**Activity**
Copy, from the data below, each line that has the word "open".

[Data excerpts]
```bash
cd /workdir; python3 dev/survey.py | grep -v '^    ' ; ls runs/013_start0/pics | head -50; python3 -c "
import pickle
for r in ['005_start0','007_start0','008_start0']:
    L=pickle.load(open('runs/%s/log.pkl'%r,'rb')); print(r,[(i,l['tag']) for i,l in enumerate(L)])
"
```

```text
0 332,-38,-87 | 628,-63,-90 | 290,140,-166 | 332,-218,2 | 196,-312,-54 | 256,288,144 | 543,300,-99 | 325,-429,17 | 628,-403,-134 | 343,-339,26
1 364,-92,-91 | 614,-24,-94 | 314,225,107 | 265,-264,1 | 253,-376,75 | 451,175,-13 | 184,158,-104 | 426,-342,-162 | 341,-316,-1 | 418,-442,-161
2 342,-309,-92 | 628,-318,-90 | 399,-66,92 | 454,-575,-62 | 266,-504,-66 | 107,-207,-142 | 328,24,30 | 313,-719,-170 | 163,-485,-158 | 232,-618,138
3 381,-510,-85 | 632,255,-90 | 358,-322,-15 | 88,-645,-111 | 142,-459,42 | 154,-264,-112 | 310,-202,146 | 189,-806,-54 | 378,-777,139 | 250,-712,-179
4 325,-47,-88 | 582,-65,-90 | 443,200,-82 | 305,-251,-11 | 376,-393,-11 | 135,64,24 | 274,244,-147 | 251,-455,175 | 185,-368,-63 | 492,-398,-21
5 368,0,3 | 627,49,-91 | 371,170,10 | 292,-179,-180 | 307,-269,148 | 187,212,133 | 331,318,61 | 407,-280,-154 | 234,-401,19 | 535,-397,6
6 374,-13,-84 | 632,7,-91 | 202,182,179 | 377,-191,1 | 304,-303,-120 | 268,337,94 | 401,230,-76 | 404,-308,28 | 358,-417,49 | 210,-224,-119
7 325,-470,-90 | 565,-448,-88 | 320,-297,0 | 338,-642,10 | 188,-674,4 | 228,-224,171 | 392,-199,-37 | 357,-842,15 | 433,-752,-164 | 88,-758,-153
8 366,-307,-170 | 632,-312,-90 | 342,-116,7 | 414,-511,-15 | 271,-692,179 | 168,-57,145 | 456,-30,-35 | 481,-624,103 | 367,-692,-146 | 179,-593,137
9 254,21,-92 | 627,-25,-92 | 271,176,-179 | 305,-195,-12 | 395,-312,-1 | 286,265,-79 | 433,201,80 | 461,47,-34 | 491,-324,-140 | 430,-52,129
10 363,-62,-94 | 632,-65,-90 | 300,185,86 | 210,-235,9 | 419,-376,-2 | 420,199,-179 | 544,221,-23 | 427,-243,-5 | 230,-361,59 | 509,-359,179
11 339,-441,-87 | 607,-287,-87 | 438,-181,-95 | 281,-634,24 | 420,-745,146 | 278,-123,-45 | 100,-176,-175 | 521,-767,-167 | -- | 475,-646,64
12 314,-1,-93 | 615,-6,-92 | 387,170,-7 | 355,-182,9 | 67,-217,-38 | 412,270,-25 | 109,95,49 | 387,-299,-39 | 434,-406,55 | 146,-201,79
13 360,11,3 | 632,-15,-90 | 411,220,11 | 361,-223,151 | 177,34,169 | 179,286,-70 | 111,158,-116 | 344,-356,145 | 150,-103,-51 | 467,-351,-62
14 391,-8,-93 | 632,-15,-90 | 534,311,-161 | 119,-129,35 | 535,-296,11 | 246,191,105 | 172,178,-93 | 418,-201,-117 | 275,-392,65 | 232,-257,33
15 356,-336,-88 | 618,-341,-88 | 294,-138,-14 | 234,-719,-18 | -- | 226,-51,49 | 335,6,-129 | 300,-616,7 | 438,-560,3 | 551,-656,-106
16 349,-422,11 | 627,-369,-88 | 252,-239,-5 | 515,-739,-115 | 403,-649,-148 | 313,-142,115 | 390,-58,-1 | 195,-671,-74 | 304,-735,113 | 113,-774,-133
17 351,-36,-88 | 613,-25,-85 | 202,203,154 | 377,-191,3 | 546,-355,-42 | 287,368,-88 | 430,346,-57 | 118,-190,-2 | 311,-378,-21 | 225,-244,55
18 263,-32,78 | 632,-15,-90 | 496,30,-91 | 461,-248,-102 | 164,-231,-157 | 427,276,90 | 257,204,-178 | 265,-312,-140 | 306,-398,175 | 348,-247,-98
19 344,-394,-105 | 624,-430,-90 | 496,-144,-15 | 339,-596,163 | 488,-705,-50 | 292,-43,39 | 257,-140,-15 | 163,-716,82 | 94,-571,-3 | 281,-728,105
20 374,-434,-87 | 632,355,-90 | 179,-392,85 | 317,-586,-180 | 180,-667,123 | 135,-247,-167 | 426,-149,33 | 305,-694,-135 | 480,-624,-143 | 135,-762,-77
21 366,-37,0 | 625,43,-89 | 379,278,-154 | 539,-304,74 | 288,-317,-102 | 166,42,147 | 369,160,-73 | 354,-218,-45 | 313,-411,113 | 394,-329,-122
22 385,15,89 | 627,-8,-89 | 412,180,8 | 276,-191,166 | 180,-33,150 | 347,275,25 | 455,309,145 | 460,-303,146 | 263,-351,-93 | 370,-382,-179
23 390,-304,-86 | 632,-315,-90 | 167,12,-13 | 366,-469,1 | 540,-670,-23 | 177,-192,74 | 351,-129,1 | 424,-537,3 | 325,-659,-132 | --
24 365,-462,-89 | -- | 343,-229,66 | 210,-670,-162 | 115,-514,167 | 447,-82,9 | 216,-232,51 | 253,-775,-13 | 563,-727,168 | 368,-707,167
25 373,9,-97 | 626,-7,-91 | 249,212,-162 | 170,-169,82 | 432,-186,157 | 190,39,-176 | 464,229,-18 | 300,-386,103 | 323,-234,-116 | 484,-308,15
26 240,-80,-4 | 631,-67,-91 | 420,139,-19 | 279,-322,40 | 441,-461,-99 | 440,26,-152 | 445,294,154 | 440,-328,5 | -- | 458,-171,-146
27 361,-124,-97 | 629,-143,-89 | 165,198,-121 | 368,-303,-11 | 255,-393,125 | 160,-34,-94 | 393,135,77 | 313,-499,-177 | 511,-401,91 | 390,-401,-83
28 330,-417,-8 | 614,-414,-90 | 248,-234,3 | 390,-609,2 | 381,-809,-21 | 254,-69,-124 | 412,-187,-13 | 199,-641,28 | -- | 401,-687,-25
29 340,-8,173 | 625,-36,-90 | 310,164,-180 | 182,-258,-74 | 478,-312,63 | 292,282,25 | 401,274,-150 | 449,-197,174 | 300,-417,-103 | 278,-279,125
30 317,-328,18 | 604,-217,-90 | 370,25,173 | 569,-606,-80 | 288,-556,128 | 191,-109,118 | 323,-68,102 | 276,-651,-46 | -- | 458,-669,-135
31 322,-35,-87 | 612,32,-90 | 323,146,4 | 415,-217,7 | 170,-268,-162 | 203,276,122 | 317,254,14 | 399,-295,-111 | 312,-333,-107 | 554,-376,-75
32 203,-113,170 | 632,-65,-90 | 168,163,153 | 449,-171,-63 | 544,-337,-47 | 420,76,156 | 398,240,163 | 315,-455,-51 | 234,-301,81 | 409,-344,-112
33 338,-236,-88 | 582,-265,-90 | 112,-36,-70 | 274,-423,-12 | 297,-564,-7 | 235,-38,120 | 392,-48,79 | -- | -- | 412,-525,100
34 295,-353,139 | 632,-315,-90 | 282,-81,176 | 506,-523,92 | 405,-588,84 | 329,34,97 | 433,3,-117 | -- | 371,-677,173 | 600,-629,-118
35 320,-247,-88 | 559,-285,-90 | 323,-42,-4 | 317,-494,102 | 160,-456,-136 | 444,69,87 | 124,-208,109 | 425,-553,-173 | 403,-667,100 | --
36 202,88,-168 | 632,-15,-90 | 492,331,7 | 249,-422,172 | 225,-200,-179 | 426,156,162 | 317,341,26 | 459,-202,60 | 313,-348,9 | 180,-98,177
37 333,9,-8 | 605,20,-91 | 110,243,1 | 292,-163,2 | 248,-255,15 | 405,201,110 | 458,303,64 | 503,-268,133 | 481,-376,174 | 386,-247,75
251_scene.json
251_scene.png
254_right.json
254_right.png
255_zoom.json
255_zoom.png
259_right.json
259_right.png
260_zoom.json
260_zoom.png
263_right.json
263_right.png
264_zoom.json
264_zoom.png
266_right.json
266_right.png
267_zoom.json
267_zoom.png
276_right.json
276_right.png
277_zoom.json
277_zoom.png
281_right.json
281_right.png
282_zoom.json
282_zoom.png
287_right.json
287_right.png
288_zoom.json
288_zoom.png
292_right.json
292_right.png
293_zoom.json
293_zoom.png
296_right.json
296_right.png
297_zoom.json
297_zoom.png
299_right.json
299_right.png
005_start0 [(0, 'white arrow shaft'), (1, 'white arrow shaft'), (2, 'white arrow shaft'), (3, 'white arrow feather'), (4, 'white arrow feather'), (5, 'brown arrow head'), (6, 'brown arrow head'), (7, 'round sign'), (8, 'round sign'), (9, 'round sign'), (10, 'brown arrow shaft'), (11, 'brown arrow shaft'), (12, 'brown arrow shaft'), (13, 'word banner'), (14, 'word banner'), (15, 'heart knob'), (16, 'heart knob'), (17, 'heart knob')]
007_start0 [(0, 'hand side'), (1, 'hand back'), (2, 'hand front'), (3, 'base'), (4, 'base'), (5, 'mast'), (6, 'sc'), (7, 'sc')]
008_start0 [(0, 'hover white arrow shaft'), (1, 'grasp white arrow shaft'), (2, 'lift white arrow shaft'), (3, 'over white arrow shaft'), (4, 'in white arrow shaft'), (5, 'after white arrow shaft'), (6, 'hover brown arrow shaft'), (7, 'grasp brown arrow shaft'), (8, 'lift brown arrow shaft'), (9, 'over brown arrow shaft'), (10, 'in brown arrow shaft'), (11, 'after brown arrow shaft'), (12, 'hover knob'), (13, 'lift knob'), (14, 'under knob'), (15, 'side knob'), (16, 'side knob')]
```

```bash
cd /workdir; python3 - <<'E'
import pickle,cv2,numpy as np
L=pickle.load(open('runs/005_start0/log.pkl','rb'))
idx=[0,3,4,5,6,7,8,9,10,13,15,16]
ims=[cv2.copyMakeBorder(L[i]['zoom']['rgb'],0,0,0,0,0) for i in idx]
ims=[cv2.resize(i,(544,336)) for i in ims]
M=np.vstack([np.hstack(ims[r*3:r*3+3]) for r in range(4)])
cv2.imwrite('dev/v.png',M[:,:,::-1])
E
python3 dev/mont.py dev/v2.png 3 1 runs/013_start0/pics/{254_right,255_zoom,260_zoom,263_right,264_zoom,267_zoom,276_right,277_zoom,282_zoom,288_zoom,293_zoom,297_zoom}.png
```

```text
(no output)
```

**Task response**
    L=pickle.load(open('runs/%s/log.pkl'%r,'rb')); print(r,[(i,l['tag']) for i,l in enumerate(L)])
L=pickle.load(open('runs/005_start0/log.pkl','rb'))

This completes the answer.